Зено вонзал в шкатулку кинжал за кинжалом, протыкая ее насквозь. Неотъемлемой частью фокуса был пузырек с алой краской, спрятанный в ладони. Он раздавил пузырек о донышко шкатулки, и, когда стало видно, как закапала у него с пальцев красная жидкость, из зала послышались крики, кто-то заплакал. Один из санитаров посмотрел на Зено, стараясь привлечь к себе его внимание. Атмосфера в зале все накалялась.
Зено вытащил кинжалы из шкатулки и хлопнул по ней с боков, отчего она тут же развалилась — шесть дощечек, из которых она состояла, легли стопкой. Он подбросил дощечки кверху, и они вернулись серебристо-золотистым, сверкающим облаком, а из облака выпорхнул голубь, внезапно, как вскрик.
Карла могла только приподнять голову. Руки ее были разведены в стороны, привязанные к прутьям кровати. Сомкнув ноги, она представляла собой букву "Y". Валласа Эллвуда забавляло то, как плотно она свела вместе ноги. Он стоял у кровати напротив изголовья и медленно раздевался. Казалось, мысли его сейчас заняты чем-то другим. На Карле все еще оставались джинсы и рубашка, но кроссовки и носки Эллвуд снял заблаговременно, видимо, чтобы не запачкать кровать.
Он снял рубашку, повесил на спинку стула.

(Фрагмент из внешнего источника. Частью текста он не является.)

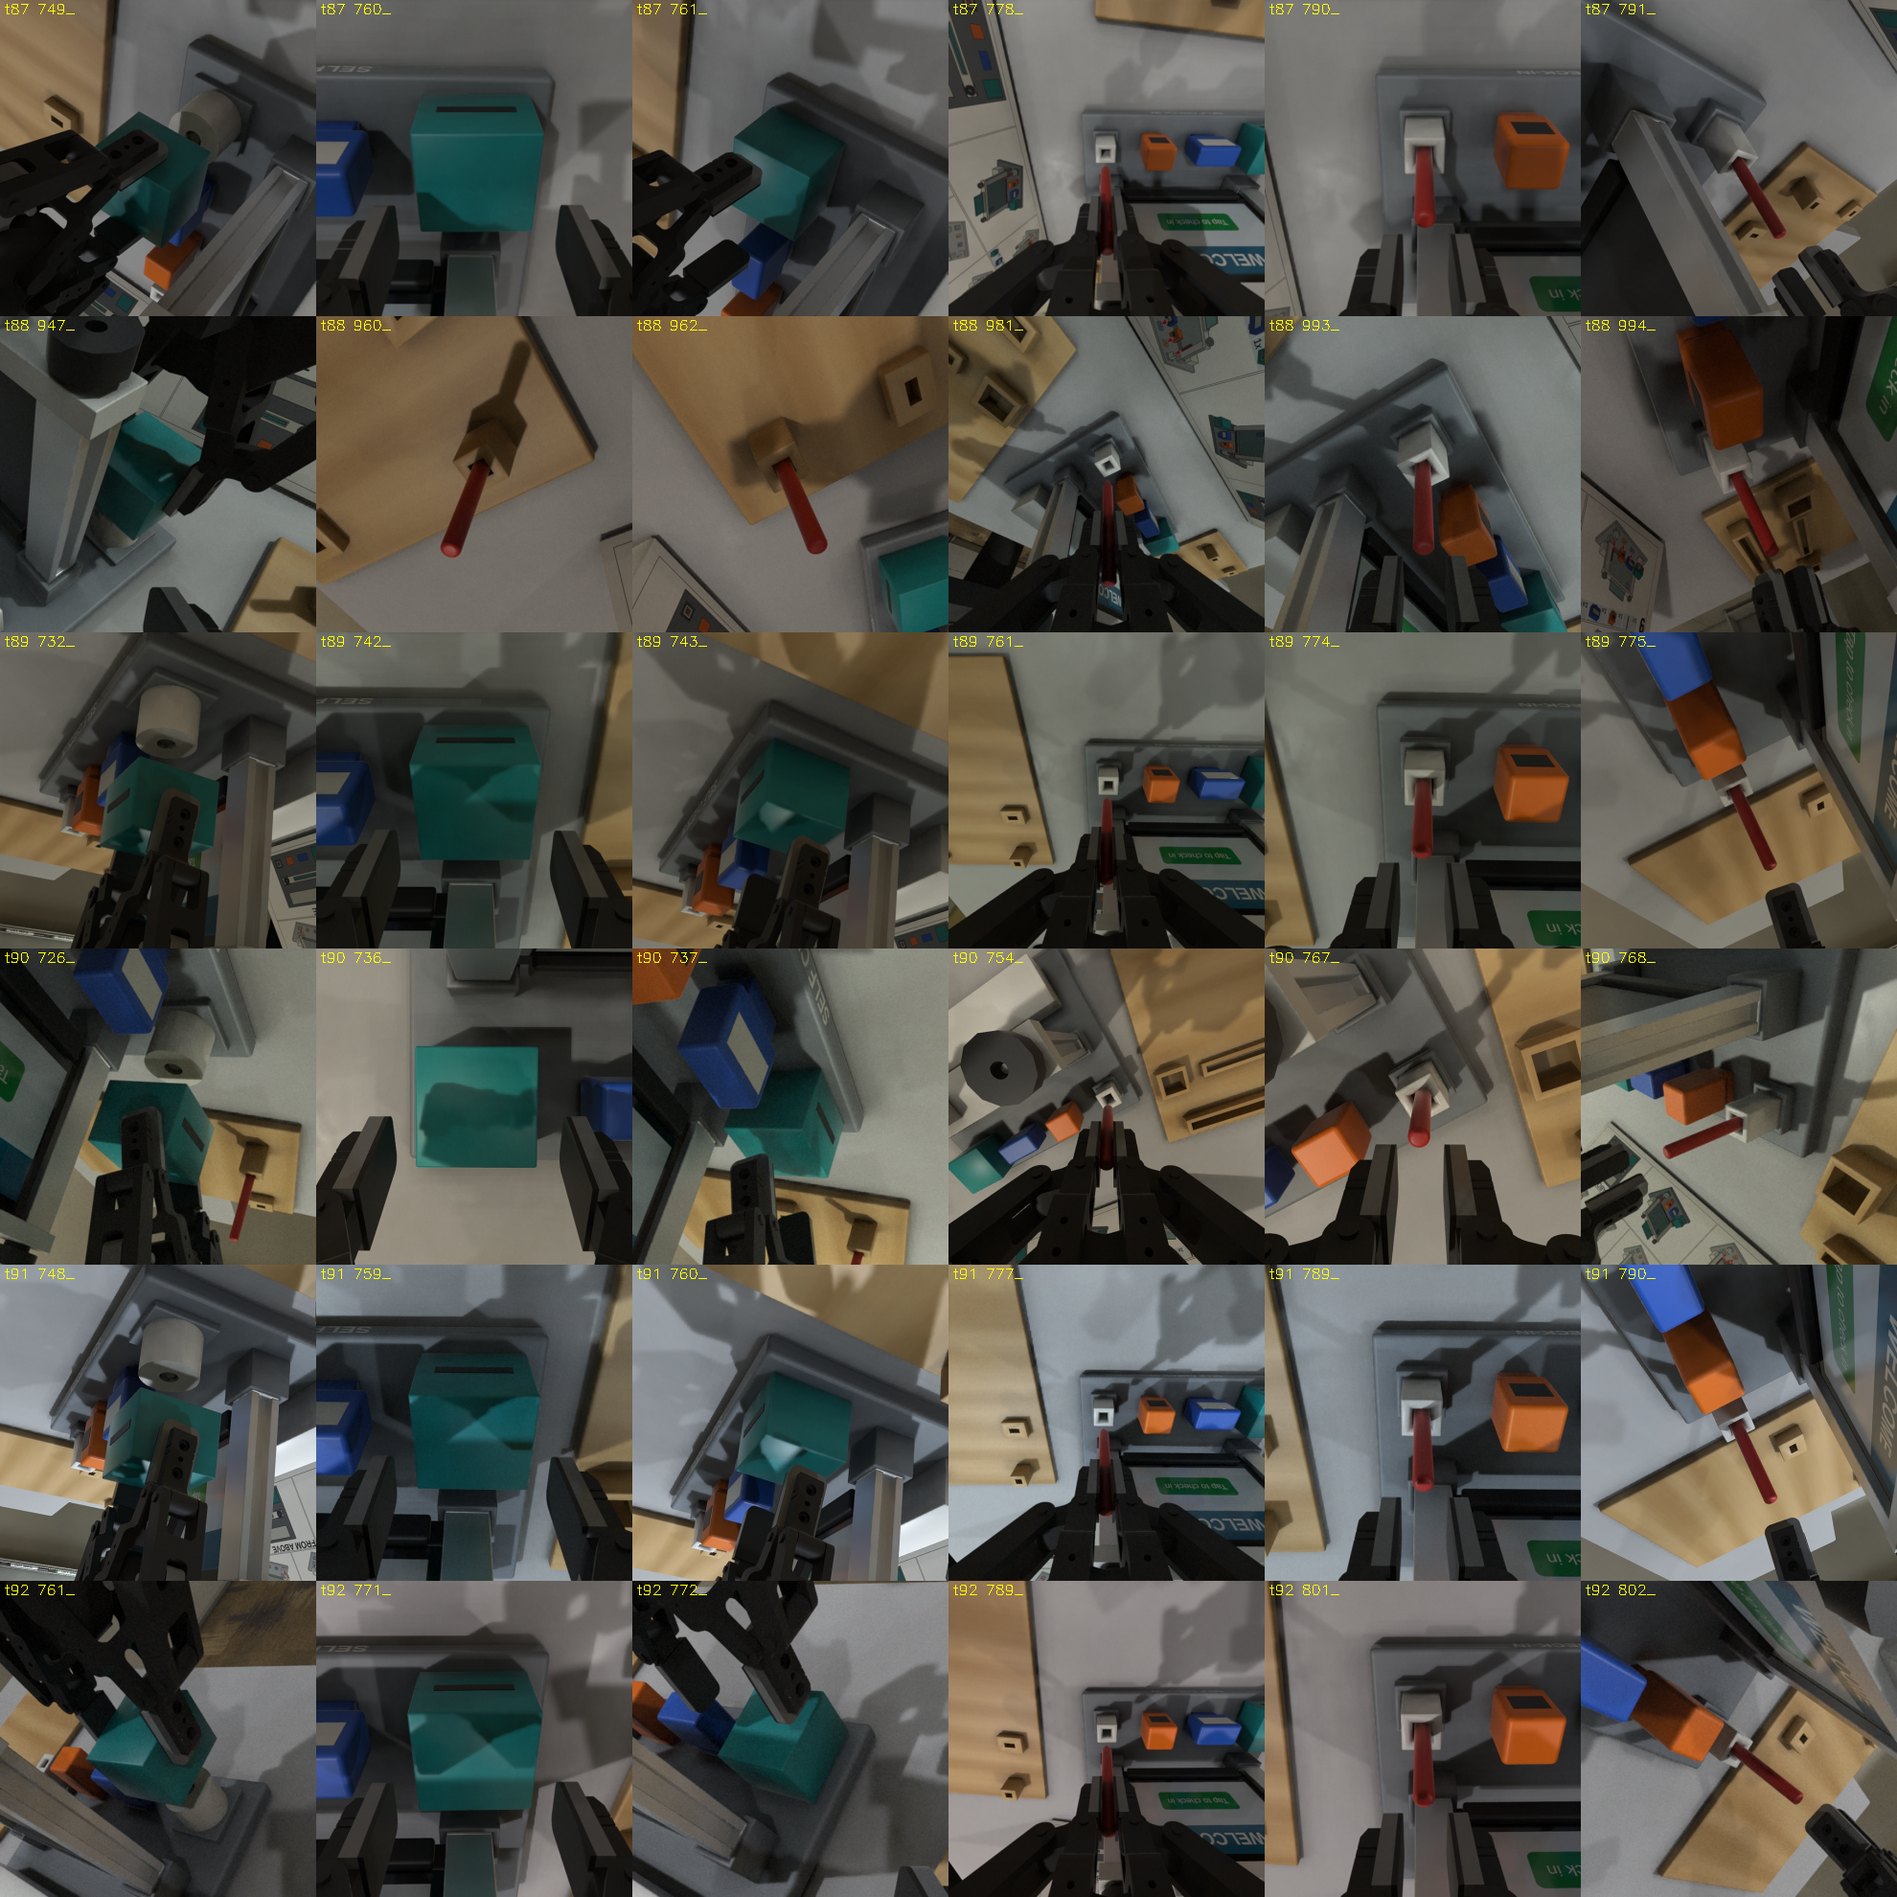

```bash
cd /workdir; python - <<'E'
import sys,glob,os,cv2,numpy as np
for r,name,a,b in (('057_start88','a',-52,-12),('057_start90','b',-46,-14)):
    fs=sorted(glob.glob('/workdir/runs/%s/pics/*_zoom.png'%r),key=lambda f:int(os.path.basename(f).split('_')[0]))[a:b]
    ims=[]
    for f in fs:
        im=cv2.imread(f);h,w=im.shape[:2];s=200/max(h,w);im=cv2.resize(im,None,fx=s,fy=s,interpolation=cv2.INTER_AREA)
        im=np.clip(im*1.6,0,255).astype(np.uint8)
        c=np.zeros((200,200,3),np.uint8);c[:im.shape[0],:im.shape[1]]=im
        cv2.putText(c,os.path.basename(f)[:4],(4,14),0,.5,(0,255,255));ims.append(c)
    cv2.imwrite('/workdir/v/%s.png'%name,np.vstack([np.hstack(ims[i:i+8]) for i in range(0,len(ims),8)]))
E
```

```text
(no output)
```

— Я рад, что ты решила навестить меня, — сказал он, — ведь мне пришлось пережить два отвратительных дня. Ненадежность коллег, нарушенные планы... Похоже, по какому-то гороскопу для меня наступило неблагоприятное время, да? Теперь мне нужно слегка расслабиться. Как редко жизнь предоставляет нам такую возможность, правда? Я имею в виду возможность расслабиться. А окрестные шлюхи, откровенно говоря, довольно скучны. Настоящие провинциалки, невероятно живые и похотливые, не успеешь глазом моргнуть, а она уже лежит, распластавшись на спине. Своего рода невинность, честное слово. Похоже, они считают, что секс — это простое совокупление.
Последнюю фразу он договаривал уже на ходу, наслаждаясь тем, как меняется лицо Карлы при его приближении. Абсолютно голый, он подошел к ней и прижал ее бедра к кровати, навалившись всей своей тяжестью, направив член ей прямо в лицо. Потом расстегнул пуговицы на ее рубашке и распахнул ее.
— Люк Маллен, — произнес он, — Люк Маллен, Люк Маллен, Люк Маллен... Он был полезен раньше, и много лет, он и сейчас полезен. Но как долго это продлится? Вот в чем вопрос. По-моему, не долго. А почему? Да потому что степень полезности Люка определялась его отношением к окружающему миру и к себе самому. Раньше он готов был на все, не думая о последствиях. На небольшую опасность, небольшой риск, и я прибегал к его услугам время от времени.
Ее лифчик был всего лишь ажурным кружевом. Поэтому он просто сдвинул его с груди, хлопнув резинкой, соединяющей чашечки.
— А теперь все изменилось. Люк стал сложным, а следовательно, опасным. Почему? Потому что ему не все равно, что происходит в его жизни. Почему? Потому что он теперь увлеченно думает о будущем. Почему? Потому что он полюбил тебя.
У Карлы пересохло во рту; слюны не набиралось даже для плевка. Эллвуд переместил свой вес ей на ноги и теперь мог расстегнуть пряжку ее ремня. Он расстегивал «молнию» на джинсах, миллиметр за миллиметром, склонив голову, и глаза его сверкали.